After the ashes were done smoldering and the last embers faded into the Mojave air, I made my final rounds.

Trudy stood behind the bar, arms crossed, trying to look strong but clearly a little choked up. I thanked her for her hospitality. She nodded once, then pushed a little bag of dried meat and caps across the bar without a word. I took it with a smile and a soft, "Stay safe out there."

Next was Chet, who had been unusually generous — gave me a few things from his stock "at a discount," which really just meant "on the house." I told him I'd put it to good use.

Easy Pete tipped his hat when I passed. "Reckon you'll do alright, young fella." That was all he said, but it felt like a fatherly blessing.

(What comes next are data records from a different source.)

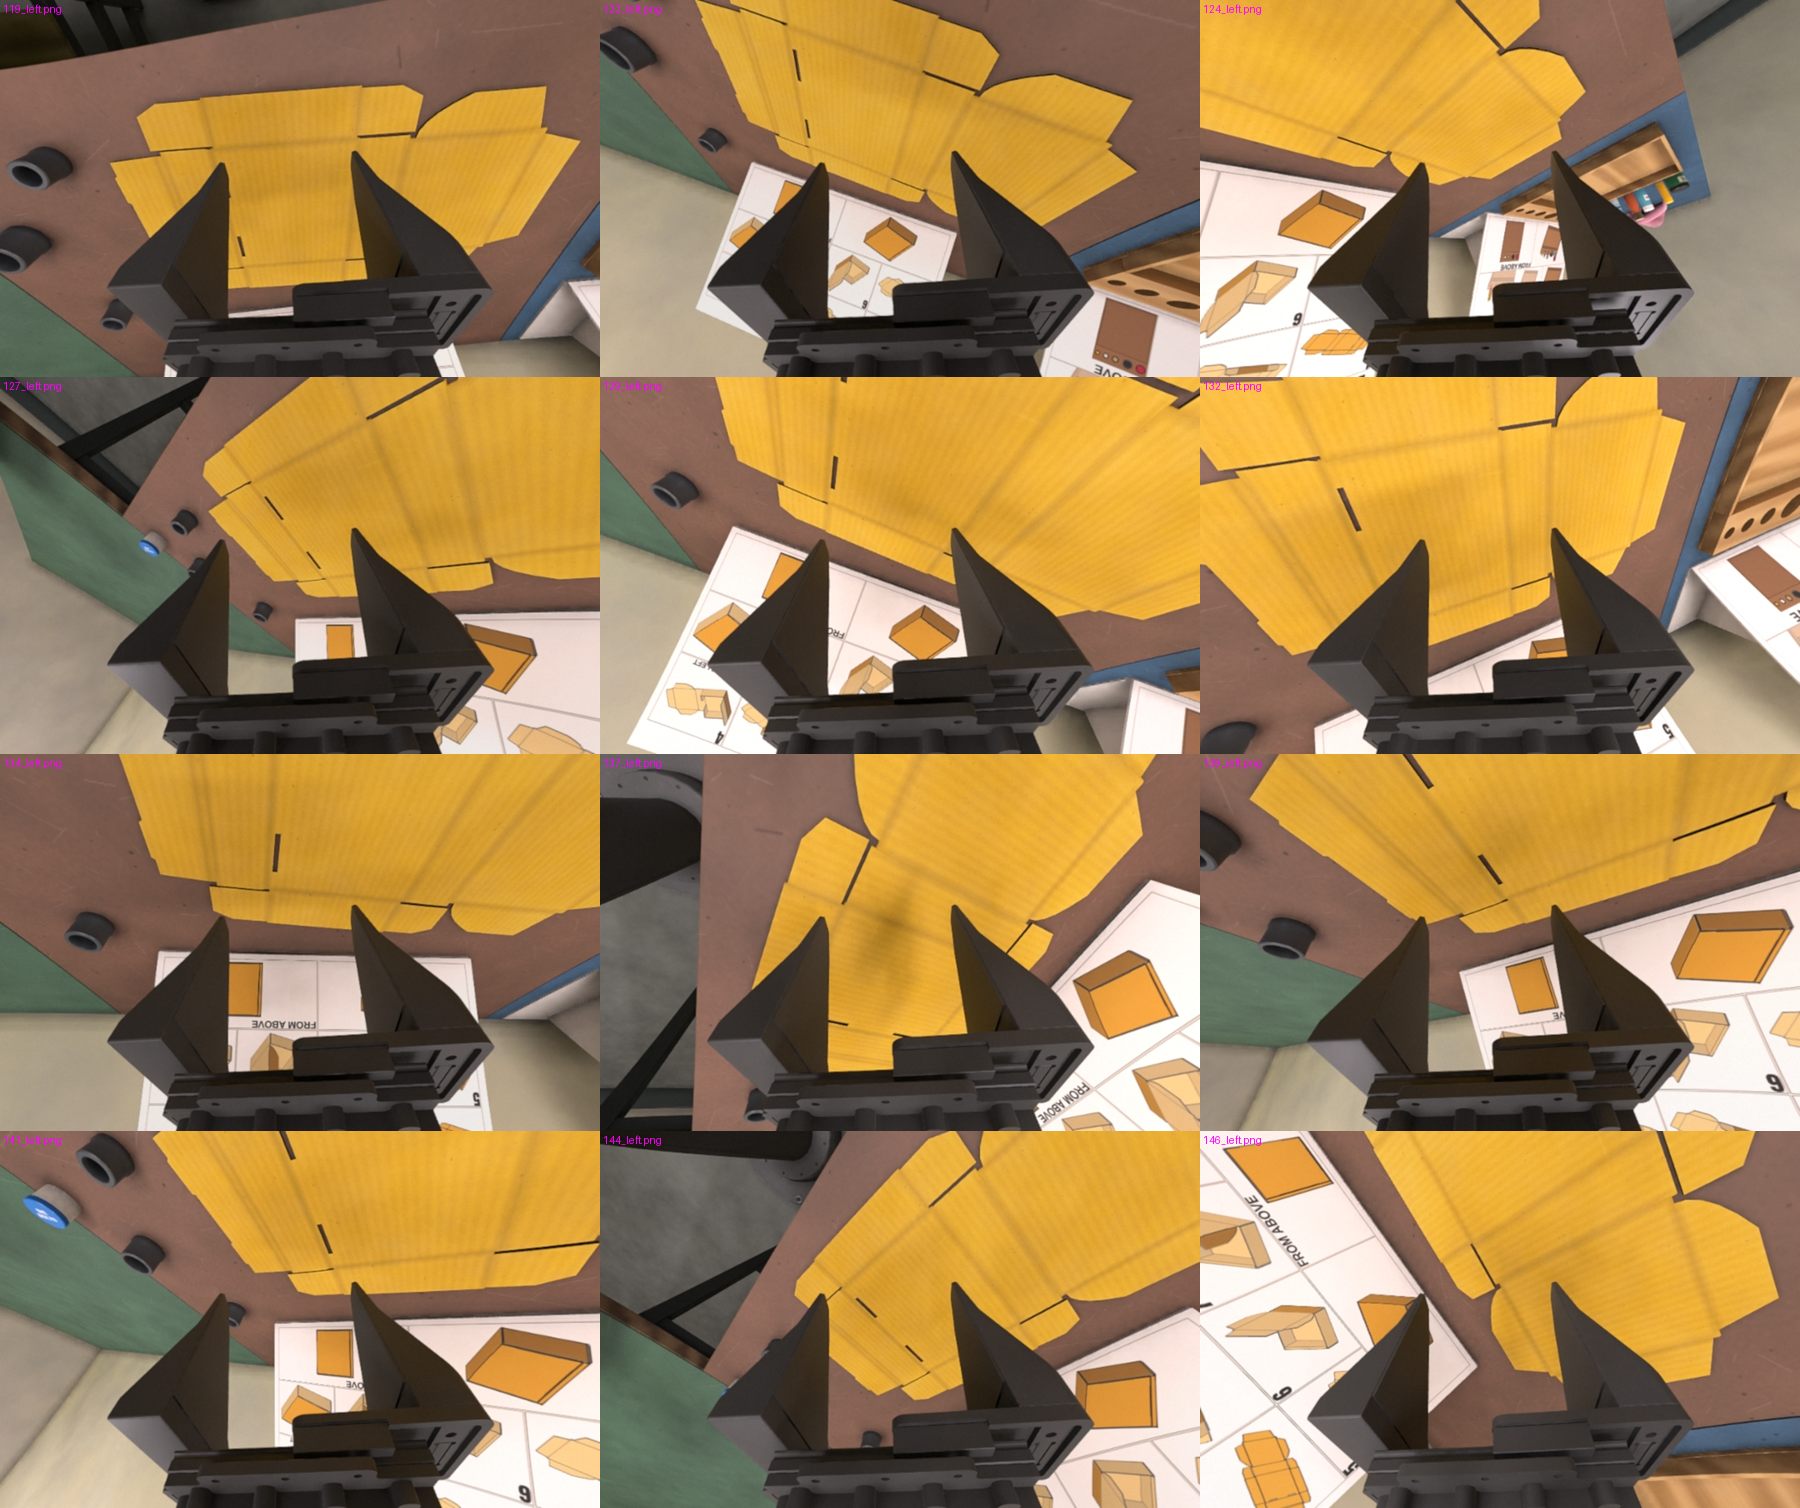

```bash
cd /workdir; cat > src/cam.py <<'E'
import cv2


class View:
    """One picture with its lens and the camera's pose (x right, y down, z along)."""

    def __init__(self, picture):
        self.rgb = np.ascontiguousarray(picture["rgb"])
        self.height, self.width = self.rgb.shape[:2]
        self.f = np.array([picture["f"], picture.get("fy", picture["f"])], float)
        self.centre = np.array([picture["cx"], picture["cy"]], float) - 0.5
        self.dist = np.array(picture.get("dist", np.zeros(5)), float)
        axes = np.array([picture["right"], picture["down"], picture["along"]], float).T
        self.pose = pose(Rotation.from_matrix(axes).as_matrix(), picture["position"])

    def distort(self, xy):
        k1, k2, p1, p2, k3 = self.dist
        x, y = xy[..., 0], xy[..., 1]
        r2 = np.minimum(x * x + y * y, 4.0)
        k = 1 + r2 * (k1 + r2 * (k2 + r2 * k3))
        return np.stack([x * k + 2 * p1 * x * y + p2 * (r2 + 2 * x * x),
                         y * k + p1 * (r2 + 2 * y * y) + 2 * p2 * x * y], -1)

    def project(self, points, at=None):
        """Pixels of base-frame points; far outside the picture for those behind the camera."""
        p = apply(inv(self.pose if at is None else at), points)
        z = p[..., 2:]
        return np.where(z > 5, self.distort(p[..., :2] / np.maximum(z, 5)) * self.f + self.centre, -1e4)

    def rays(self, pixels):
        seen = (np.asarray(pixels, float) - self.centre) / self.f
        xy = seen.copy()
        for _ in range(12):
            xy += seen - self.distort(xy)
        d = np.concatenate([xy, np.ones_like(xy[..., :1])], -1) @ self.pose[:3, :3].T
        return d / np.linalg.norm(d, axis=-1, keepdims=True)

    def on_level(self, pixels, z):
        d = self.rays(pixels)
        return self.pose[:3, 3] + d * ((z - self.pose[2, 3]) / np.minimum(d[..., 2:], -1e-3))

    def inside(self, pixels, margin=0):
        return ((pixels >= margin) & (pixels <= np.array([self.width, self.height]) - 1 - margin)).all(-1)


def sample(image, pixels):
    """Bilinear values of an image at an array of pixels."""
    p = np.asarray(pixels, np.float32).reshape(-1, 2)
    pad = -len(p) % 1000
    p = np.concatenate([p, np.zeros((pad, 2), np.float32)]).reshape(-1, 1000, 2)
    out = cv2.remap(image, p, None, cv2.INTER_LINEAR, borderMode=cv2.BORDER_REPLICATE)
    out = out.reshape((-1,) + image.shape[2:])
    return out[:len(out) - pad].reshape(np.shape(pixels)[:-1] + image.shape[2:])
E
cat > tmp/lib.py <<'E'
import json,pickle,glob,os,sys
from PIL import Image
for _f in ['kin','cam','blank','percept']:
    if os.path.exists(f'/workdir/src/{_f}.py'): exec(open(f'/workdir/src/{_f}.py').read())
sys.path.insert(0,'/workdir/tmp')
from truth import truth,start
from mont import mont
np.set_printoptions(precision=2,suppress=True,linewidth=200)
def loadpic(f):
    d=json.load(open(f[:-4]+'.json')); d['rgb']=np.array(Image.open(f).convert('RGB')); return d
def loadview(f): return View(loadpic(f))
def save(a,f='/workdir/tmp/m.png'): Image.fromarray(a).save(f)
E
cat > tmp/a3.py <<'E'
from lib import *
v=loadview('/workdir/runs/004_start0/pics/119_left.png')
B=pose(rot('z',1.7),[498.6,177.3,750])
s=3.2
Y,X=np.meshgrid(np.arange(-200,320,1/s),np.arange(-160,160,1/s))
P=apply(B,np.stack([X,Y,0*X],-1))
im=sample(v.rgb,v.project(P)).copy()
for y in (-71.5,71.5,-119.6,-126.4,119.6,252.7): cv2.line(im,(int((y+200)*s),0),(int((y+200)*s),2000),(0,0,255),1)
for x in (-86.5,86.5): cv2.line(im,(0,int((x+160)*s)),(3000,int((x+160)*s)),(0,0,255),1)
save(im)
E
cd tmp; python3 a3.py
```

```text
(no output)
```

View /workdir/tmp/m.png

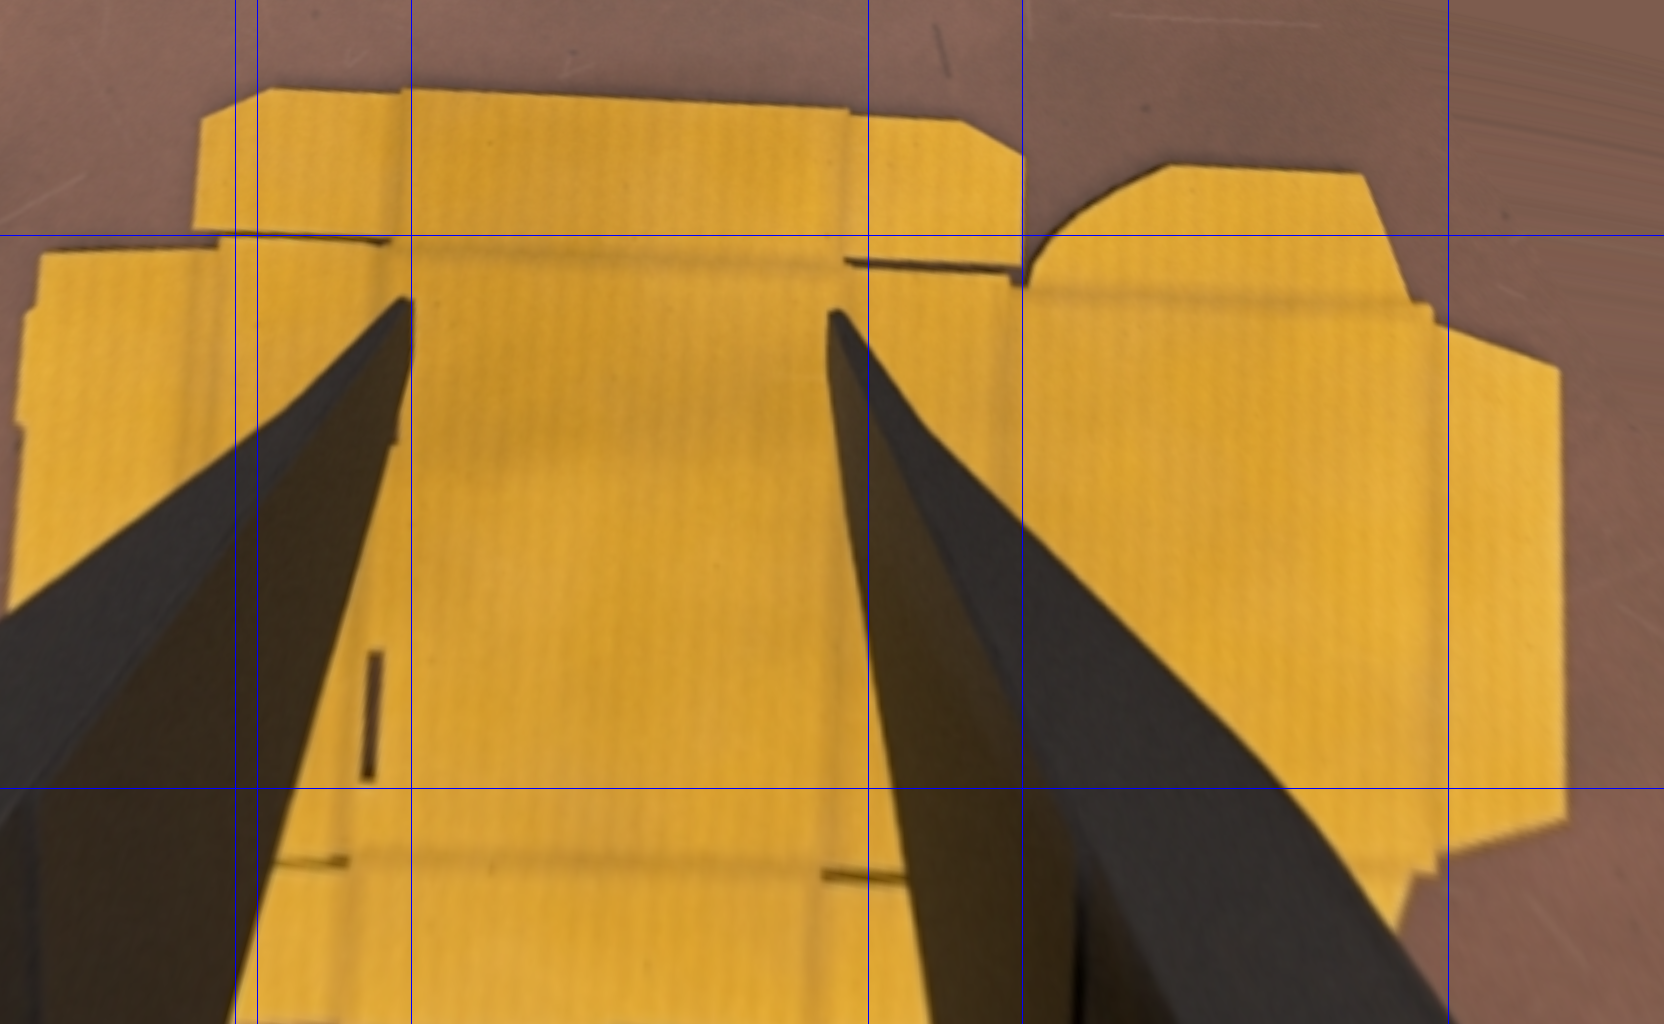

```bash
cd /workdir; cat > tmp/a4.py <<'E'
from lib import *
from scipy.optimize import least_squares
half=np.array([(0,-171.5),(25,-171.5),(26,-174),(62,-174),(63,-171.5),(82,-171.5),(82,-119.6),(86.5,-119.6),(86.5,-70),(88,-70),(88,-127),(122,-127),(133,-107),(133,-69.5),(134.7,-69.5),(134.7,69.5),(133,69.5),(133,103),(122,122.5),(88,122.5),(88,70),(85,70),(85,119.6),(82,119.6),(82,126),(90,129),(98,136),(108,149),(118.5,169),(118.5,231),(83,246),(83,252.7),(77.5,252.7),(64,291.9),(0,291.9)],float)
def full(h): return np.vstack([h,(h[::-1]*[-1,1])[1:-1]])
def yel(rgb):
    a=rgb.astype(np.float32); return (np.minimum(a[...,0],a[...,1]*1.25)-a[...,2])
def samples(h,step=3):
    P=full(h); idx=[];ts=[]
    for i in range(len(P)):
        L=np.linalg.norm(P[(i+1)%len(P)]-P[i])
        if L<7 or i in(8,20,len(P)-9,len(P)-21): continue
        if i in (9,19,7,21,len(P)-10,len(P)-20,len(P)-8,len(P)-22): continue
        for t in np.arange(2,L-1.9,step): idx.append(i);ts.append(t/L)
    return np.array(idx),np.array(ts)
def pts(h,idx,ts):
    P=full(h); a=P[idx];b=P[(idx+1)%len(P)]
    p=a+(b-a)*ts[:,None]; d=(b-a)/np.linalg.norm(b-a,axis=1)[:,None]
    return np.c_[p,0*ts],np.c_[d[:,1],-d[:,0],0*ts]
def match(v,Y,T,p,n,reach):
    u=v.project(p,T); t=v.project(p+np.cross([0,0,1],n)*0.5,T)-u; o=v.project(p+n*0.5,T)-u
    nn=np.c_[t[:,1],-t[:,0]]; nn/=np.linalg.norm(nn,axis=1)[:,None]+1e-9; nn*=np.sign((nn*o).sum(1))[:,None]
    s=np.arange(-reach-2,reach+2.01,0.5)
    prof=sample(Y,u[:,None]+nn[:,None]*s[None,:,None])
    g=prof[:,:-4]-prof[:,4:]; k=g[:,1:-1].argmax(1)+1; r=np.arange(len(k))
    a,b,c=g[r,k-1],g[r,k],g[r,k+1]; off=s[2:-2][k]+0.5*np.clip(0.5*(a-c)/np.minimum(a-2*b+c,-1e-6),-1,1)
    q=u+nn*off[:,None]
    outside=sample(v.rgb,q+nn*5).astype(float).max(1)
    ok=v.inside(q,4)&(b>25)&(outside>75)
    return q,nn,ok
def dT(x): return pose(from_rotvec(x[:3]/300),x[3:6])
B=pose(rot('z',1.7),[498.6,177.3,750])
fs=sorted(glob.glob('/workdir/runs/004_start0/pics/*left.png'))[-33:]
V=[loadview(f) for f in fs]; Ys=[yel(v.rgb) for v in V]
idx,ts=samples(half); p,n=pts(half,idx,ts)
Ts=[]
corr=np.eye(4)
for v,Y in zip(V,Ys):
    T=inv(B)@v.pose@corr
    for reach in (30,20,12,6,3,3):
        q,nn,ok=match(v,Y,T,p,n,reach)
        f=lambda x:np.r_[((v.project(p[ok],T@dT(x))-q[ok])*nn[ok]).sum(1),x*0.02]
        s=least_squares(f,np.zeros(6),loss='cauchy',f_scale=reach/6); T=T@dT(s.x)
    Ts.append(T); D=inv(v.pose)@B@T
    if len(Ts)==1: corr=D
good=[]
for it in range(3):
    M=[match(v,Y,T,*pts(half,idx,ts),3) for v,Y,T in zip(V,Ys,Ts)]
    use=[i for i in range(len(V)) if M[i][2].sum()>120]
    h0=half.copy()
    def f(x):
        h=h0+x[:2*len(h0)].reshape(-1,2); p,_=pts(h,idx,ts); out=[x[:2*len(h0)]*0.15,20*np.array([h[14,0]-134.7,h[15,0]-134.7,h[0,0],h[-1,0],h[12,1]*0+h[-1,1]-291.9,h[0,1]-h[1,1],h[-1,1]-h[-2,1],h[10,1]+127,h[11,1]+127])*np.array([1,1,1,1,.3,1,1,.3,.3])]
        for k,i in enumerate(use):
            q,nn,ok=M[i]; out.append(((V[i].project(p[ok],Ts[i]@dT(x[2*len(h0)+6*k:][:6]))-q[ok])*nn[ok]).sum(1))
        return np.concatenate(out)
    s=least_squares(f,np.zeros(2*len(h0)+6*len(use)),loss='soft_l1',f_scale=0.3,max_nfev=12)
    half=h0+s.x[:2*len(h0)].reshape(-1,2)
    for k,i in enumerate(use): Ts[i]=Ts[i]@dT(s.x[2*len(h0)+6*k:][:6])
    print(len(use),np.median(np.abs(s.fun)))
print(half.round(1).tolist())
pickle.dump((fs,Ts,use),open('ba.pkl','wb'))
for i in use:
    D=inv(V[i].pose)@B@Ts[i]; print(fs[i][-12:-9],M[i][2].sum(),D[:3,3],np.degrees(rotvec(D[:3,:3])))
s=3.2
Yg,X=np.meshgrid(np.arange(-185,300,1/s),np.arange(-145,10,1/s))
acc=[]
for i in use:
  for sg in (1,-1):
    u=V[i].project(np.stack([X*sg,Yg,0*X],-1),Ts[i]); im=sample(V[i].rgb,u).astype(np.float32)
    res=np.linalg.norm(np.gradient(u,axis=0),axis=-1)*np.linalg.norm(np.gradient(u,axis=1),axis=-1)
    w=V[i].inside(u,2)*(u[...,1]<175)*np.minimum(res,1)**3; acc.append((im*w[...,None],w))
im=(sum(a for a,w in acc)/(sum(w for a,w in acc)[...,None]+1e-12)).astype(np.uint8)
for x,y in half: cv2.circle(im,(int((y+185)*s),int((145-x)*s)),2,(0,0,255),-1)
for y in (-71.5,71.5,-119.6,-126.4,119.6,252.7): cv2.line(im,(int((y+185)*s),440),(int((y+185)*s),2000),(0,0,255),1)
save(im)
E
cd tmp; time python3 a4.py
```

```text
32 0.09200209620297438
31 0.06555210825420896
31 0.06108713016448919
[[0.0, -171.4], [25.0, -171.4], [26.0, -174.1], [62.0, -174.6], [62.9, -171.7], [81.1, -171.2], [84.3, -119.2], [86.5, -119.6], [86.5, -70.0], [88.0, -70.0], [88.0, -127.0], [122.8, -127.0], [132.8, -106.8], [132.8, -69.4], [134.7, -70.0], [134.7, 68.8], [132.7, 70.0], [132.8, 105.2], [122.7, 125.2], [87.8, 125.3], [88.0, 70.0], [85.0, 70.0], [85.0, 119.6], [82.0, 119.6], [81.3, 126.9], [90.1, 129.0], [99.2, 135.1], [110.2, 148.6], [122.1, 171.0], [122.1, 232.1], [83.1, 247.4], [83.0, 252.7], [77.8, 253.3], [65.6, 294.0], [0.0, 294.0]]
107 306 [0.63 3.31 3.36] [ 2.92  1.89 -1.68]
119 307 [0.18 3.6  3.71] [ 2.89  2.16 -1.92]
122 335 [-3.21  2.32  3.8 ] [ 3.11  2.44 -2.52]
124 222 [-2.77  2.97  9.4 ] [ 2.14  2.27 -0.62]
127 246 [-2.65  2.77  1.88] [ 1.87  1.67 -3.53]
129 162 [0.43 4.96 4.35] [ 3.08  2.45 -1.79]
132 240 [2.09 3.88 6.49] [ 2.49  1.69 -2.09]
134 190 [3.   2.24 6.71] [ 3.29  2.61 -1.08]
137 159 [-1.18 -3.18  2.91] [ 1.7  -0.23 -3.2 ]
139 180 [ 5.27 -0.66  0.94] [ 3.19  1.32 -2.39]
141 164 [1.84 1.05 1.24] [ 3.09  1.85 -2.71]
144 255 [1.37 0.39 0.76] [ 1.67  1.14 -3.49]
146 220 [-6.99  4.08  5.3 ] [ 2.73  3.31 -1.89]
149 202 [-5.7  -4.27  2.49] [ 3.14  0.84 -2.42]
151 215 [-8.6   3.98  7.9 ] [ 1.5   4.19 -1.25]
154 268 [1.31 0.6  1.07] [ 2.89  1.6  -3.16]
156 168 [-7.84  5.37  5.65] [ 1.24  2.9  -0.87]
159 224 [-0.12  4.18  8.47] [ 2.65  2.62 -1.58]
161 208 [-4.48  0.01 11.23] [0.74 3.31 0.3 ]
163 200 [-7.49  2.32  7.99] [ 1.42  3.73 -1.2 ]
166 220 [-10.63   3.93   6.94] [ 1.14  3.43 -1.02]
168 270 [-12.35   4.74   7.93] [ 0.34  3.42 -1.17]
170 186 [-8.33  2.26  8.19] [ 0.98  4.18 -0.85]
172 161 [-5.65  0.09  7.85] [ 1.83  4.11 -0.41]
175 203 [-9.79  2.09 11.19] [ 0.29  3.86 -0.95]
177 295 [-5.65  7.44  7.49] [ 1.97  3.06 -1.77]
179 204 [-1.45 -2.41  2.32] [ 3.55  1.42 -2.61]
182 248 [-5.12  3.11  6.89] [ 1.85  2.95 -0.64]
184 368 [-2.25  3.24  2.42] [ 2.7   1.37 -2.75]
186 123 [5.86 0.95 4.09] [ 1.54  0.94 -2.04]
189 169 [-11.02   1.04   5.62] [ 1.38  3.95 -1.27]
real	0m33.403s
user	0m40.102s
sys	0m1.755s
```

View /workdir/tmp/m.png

Then there was Sunny. She met me at the road just before the old gas station. Cheyenne sat quietly by her feet, her tail giving a slow, steady wag. Sunny held a hand out. I took it.

"You got a long road ahead," she said. "Watch your back out there. And if you ever circle back, Goodsprings'll have a drink waitin'."

I smiled. "Thanks. For everything. I mean it."

She hesitated, then quickly stepped forward and hugged me — firm and honest. "You're something else, Prometheus. Don't lose that."

I gave a quiet chuckle as we broke apart. "If I survive Primm, I'll consider that a win."

Behind me, Cobb gave a weak groan from his spot in the cart I rigged to a pair of tired-looking brahmin. He'd stay quiet, unless he wanted me to leave him somewhere between here and the Mojave Outpost.

With one final look back at the town that had brought me back from the grave, I nodded, shifted my pack, and started walking.

The sun was high, and the road to Primm lay dusty and long.

But I had purpose now — and a direction.